What Organizations Should Do Today


The promise of LLMs can be game-changing but organizations stand to waste precious resources if they do not first emphasize data quality improvement. Here are some steps organizations considering developing/using LLMs must do:


  • Implement processes that provide feedback mechanisms. Human feedback needs to be captured early and often. Integrating workflow and using it to capture business process metrics will provide much needed insight and assist in the development of the LLM. Implementing these mechanisms will have the added benefit of bringing problem-solvers closer to data and allow them to bring about change.

  • Replace the spreadsheets! Spreadsheets contain information that is vital to the business but are stored in a manner that can drive massive unforeseen costs. With or without a roadmap for LLMs, a strategy to replace spreadsheets with more durable solutions should already be in place.

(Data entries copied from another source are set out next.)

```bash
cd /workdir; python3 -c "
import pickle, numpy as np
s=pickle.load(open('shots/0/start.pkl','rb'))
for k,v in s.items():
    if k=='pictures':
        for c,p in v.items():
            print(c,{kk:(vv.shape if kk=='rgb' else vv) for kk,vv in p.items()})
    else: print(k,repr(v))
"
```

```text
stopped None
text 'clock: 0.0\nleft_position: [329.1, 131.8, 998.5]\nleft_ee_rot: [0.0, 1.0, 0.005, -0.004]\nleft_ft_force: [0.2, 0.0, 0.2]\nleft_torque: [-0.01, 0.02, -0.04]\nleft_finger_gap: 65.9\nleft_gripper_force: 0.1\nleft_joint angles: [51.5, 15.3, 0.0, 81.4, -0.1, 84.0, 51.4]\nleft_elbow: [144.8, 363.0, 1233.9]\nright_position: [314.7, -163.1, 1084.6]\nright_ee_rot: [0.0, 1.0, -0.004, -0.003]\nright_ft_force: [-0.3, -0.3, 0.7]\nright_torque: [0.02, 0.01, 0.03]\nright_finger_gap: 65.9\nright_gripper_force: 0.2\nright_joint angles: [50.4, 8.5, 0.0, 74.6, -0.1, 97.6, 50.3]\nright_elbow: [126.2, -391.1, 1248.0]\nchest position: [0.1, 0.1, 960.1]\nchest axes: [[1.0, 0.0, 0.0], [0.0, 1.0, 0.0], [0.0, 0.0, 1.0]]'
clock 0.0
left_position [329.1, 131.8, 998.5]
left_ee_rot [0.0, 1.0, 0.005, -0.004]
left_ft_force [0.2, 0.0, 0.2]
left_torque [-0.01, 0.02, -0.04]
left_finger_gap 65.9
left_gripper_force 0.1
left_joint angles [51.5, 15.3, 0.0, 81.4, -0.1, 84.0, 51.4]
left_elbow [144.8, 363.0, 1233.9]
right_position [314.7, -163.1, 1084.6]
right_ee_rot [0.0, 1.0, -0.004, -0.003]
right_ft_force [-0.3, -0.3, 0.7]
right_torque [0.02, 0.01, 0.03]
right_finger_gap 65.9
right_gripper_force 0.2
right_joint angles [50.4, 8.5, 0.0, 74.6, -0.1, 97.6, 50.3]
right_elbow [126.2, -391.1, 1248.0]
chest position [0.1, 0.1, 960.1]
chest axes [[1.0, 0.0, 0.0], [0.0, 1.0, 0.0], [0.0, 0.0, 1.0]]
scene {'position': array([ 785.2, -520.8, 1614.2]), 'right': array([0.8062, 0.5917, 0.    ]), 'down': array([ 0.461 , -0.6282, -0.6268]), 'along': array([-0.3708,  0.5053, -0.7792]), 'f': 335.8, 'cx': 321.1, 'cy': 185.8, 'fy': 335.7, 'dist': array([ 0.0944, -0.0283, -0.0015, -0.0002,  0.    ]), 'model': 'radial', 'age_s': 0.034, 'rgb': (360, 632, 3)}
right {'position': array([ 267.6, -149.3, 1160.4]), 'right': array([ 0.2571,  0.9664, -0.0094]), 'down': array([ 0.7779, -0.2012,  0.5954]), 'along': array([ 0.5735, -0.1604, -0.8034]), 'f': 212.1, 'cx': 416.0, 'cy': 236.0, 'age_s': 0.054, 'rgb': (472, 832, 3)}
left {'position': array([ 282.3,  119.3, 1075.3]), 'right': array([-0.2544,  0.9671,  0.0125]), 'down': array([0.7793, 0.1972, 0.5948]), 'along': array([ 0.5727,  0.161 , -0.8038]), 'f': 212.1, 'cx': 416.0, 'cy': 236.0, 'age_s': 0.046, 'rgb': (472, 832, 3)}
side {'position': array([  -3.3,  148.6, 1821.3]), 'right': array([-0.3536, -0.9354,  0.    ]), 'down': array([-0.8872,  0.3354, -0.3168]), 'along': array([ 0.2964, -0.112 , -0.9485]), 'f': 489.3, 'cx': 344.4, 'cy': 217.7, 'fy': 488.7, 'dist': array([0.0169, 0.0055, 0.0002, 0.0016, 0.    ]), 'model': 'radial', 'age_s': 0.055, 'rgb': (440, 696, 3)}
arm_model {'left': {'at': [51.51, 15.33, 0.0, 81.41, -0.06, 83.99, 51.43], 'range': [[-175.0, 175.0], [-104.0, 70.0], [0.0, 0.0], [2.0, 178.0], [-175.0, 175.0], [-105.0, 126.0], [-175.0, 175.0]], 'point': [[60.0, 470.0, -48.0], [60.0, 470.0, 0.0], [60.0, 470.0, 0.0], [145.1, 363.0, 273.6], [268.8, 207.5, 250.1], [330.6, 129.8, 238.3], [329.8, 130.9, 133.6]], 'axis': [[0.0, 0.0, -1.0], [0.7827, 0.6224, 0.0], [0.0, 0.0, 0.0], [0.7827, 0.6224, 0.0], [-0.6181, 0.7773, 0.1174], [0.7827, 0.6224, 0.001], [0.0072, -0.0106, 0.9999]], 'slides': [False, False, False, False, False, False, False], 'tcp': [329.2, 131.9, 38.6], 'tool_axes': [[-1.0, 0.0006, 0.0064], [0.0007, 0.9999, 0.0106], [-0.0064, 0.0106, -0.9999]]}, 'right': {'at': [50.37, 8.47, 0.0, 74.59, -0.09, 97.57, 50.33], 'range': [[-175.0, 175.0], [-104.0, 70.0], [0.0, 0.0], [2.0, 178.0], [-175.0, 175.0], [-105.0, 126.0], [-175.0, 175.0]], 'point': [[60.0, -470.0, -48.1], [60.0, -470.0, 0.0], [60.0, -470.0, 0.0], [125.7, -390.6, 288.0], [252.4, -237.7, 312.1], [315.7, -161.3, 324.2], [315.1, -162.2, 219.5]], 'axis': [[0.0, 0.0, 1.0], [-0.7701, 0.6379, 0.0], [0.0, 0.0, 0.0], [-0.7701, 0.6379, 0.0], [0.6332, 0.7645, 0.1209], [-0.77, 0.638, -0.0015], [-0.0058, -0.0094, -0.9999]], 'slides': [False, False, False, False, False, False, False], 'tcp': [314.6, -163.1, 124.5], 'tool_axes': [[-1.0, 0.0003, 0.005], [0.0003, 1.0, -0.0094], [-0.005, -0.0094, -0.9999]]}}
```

  • Implement a graph database. Graph technology excels at its ability to capture, store and analyze relationships. These relationships will come in very handy when understanding context and lineage.




Summary


Before organizations begin their LLM journey, they must first recognize that data quality and data availability are critically important. Any result of an LLM or Generative AI project will hinge on users being able to trust the results. If the organization has trust in its data, they will have a greater trust in the result. Any seed of doubt will require the organization to first take steps to correct this problem otherwise the effort and the results will forever be questioned.